Педагогический декамерон (Ямбург) - страница 160

В писательском поселке Переделкино под Москвой в непосредственной близости друг от друга стоят два дома. На оба распространяется мой трепет и восторг. И я испытываю огромную благодарность судьбе, которой угодно было в разное время ввести в них автора этих записок.

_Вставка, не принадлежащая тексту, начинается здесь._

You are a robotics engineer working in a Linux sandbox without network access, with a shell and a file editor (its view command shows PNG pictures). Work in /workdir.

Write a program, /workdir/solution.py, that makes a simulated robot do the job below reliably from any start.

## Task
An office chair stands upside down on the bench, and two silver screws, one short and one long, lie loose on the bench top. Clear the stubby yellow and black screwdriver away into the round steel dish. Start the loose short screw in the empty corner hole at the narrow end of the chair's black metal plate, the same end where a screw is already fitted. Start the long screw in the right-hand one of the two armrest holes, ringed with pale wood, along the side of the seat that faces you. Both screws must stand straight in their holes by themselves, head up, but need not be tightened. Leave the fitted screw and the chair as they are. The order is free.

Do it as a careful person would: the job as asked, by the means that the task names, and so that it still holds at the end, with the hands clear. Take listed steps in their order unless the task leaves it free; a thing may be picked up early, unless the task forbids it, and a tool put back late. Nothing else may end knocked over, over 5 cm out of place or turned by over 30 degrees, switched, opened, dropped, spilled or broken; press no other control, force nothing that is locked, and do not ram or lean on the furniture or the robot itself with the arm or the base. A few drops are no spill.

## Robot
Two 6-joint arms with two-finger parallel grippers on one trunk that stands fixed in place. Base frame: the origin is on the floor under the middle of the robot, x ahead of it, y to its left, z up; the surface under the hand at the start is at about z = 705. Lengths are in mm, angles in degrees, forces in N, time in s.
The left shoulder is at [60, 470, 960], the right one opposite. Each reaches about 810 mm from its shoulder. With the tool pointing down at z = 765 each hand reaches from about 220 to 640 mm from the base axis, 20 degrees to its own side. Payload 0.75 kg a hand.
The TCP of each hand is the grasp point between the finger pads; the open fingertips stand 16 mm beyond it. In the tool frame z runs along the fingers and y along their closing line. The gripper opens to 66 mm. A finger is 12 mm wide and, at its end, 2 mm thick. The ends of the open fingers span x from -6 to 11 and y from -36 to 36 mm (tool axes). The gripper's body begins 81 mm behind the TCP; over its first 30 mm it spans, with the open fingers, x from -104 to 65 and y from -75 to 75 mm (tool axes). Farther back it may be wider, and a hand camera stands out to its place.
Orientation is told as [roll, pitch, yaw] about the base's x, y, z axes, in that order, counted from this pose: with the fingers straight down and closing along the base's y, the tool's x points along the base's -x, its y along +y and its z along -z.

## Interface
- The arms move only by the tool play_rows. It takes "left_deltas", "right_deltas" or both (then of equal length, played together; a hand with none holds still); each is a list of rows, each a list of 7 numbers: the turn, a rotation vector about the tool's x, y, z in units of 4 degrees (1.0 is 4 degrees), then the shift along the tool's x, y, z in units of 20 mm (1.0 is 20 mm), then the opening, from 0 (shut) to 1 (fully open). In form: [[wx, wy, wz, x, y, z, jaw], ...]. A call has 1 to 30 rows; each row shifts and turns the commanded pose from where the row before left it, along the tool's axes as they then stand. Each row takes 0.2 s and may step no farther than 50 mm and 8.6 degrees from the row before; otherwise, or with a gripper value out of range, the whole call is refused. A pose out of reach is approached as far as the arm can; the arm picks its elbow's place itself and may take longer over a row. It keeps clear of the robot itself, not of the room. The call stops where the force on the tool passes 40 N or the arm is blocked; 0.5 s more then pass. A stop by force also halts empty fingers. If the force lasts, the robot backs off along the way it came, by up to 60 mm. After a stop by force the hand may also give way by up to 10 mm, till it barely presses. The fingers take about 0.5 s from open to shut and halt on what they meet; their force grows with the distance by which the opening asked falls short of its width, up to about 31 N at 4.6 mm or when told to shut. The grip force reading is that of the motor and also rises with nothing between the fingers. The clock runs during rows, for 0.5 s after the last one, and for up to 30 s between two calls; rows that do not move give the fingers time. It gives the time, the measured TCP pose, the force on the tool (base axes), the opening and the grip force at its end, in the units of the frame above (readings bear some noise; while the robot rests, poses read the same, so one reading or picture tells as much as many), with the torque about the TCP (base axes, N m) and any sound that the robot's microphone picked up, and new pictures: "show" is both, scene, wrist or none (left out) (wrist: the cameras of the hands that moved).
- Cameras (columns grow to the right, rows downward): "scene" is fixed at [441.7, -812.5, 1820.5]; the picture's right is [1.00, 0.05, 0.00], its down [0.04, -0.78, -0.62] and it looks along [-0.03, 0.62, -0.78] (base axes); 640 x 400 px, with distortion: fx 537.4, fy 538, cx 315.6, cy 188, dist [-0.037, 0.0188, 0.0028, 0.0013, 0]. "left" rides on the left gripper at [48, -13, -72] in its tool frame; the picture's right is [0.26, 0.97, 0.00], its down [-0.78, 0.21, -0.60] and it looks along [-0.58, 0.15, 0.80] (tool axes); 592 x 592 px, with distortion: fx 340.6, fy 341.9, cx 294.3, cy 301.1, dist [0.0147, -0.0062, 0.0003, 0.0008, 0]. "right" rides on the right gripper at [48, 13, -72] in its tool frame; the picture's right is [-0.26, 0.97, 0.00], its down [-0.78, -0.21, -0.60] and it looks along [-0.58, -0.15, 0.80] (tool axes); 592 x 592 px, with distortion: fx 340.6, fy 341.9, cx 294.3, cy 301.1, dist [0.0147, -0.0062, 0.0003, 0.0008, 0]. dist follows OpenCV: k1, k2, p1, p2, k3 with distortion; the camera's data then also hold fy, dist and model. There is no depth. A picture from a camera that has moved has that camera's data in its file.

В одном из домов жил и работал замечательный русский писатель-историк Юрий Владимирович Давыдов. В войну – юнга. После войны – узник сталинских лагерей. Человек с потрясающим чувством истории и безупречным вкусом, он прочно и, думаю, навсегда занял свою нишу в российской словесности. Многие до и после него пытались распахивать то же поле – целостного художественно-философского осмысления отечественной истории последней четверти девятнадцатого века. Но никому не удалось так глубоко проникнуть в ткань событий, увидеть глубинные корни, определившие весь ход отечественной истории в трагическом двадцатом столетии. Историко-художественное исследование истоков и развития террора, роли и места провокации в становлении и созревании нашей специфической государственности, вне зависимости от ее политического и идеологического наполнения, – все эти весьма непростые, требующие прямого, честного взгляда и скрупулезного анализа сюжеты были в центре его пристального внимания. Обладая феноменальной памятью, более полувека проведя в архивах, он был не только художественно убедителен, но предельно точен даже в мелочах. Десятки адресов в Санкт-Петербурге и Москве с найденными в архивах номерами квартир, служивших явками для реальных персонажей его книг, были осмотрены писателем с дотошностью следователя. Отсюда – потрясающая достоверность каждой сцены из его романов и повестей.

Нимало не заботясь о внешней занимательности, нисколько не приспосабливаясь к неискушенному читателю, он властно втягивал его в воронку исторического омута, куда, не ведая греха, исключительно из благородных побуждений, все глубже погружались герои его произведений. Духота общественной атмосферы, глухота власти поначалу приводили к поэтизации насилия, а путь от стихов к делу оказался короток: «От ликующих, праздно болтающих, обагряющих руки в крови уведи меня в стан погибающих за великое дело любви» – и еще: «Дело прочно, когда под ним струится кровь» (Н. Некрасов).

Чего-чего, а крови хватило на целый век вперед. Ее потоки не иссякли и в новом тысячелетии.

Давыдов не был ни западником, ни славянофилом, с иронией относясь к любым далеким от исторической полноты оценкам и идеологическим спекуляциям. Его также не отнесешь ни к популяризаторам истории, ни к сухим педантам, боготворящим лишь факты, которых вовсе не интересует мирочувствование конкретного человека в реальных исторических обстоятельствах. Именно реконструкция психологии времени в целом и конкретного человека в нем обнажала подлинный нерв истории, делала его произведения живыми, пронзительными и актуальными. Их актуальность достигалась не поверхностными аллюзиями или дешевыми «многозначительными» намеками на злобу дня, не подмигиваниями читателю семидесятых годов, достаточно искушенному в эзоповом языке, а прежде всего уважительным, достойным отношением к прошлому, постепенно, увы, органично и закономерно ставшему нашим настоящим.